The fact that the Finance Minister who talks of giving
more credit to agriculture in one breath, advocates
financial liberalization in the next, only shows the
lack of seriousness with regard the first objective.
Moreover, nothing has been done in the budget either
to curb FII operations on the stock market which even
the RBI governor in an unguarded moment had asked for,
or even to undo the anomaly caused last year by Mr.Chidambaram's
rolling back of both the stock market transactions tax
and the capital gains tax. And to cap it all he has
even suggested that trade in derivatives is not to be
treated as speculative, when almost by definition it
is.
Even while doing precious little to curb financial speculation,
and if anything adding to speculative tendencies in
this sphere, the budget makes some ritual noises against
black money: the 0.1 percent tax on cash withdrawals
from banks is neither appropriate nor significant for
tackling black money.
The second disquieting suggestion relates to the entry
of foreign direct investment into mining and pension
funds. As regards mining, the argument against FDI is
obvious. Indeed, as Joan Robinson, the well-known Cambridge
economist had once remarked, of all the different terrains
of FDI involvement, the mining sector is the worst,
since minerals are an exhaustible resource. The MNCs
extract the mineral, ship the surplus back home, and
leave when the mine gets exhausted. But when that happens,
the country is left high and dry, with no more mineral
resource left. The case of Myanmar illustrates the point.

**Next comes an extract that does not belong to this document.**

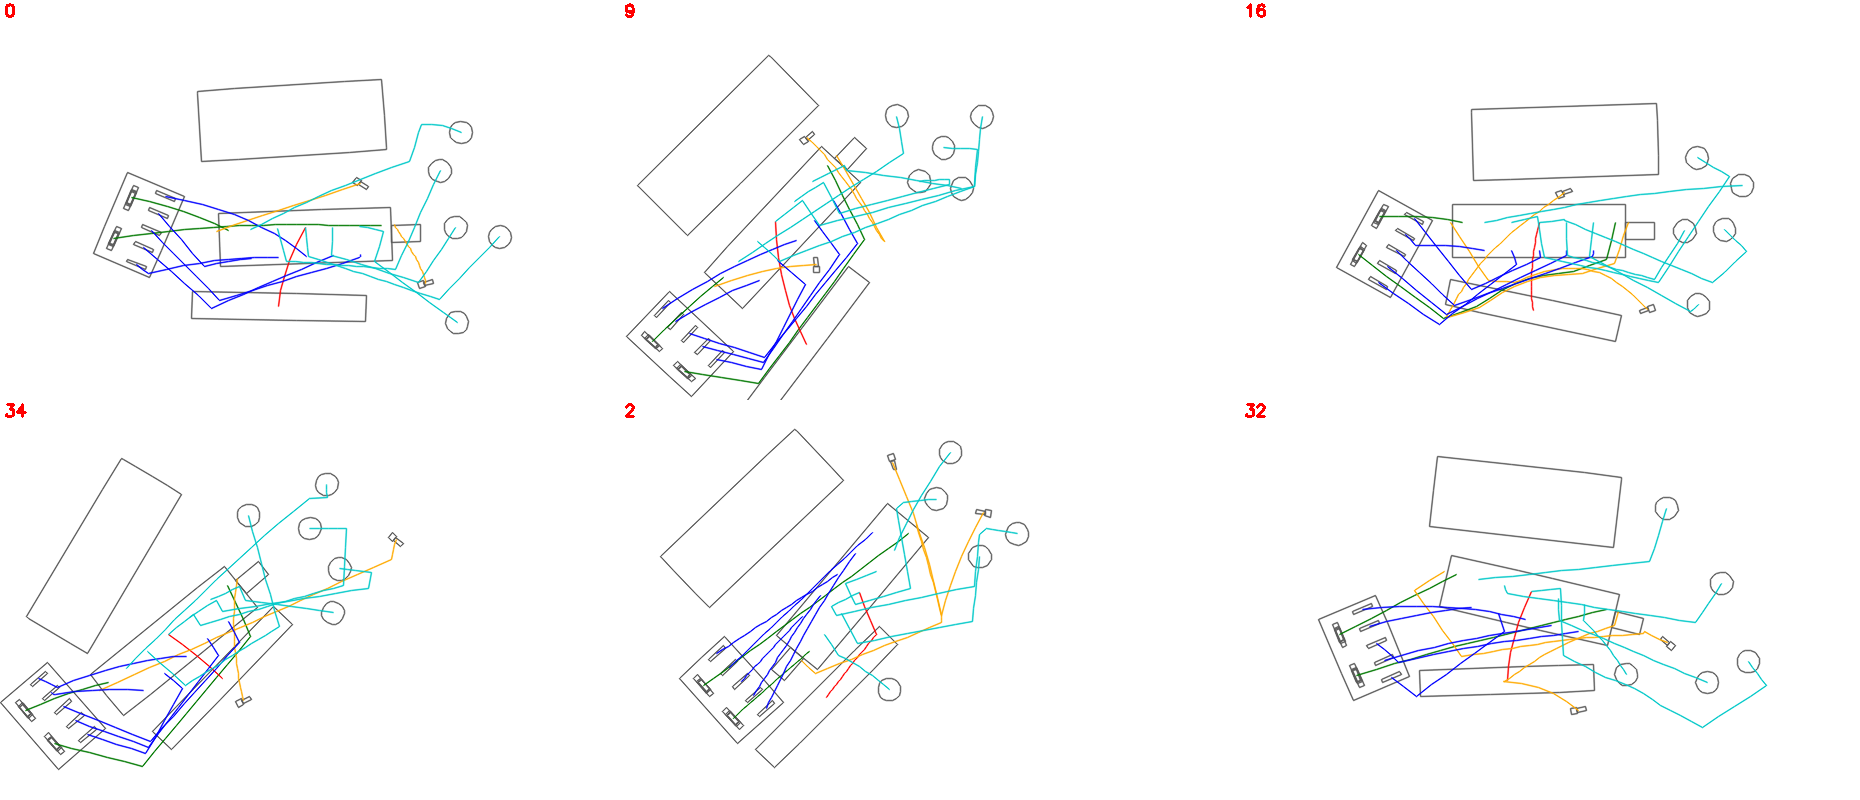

At one time its oil wealth attracted much foreign investment
(Burma-Shell), and it experienced for a brief period
an enormous boom, when oil extraction was going on.
But today, with its oil wealth exhausted, it is one
of the forty ''least developed'' countries in the world.
There is absolutely no argument whatsoever for inducting
MNCs into the mining sector.
In the case of pension funds, it is sometimes argued
that FDI in this sector would fetch higher rates of
return for the pensioners, so that any opposition to
FDI in this sector is only ideological and hurts the
interests of the pensioners. Even if we take this argument
in itself, i.e. even if we leave aside the macro-economic
implications of entrusting a part of the country's savings
to a bunch of multinational corporations, it is not
the case that the pensioners would be better off if
their funds are managed by MNCs. The reason is simple:
in India the level of political empowerment of the people
is far greater than the level of their effective legal
empowerment. They can agitate against the government
and force the latter to listen to them, but, as the
Bhopal Gas Tragedy victims' case shows, they cannot
fight a successful legal battle against an MNC, certainly
not within a limited period (as is necessary in the
case of pensioners). Pension funds therefore are best
managed by the government and must not be entrusted
to MNCs. Doing so is an act of disempowerment of the
pensioners, which no promise of higher returns can offset.
The fact that such patently neo-liberal measures are
being contemplated by a Finance Minister who has ostensibly
shown concern for the poor, only demonstrates that this
budget is an attempt to please all, the MNCs, the corporate
sector, the salariat and, to an extent, the poor and
those who speak for them. Such a ''please-all'' budget
can only be based on a degree of arithmetical jugglery
and hence can only be a transitory phenomenon. Or putting
it differently, this budget does not mark the ushering
in of a ''growth-with-equity'' trajectory, or of ''liberalization
with a human face'', as some newspapers have claimed.
It is impossible to combine liberalization with a human
face, because of the immanent logic of liberalization.
This budget rather represents marking time, a small
tactical adjustment, in the form of a pause in the march
along a neo-liberal path. But just as a tactical retreat
does not represent an equilibrium situation, this pause
should not be confused for a new trajectory of ''liberalization
with a human face''. This retreat has been necessitated
by the relentless pressure of the Left. The Left has
to continue exerting, and indeed intensifying, that
pressure against the pursuit of the neo-liberal trajectory.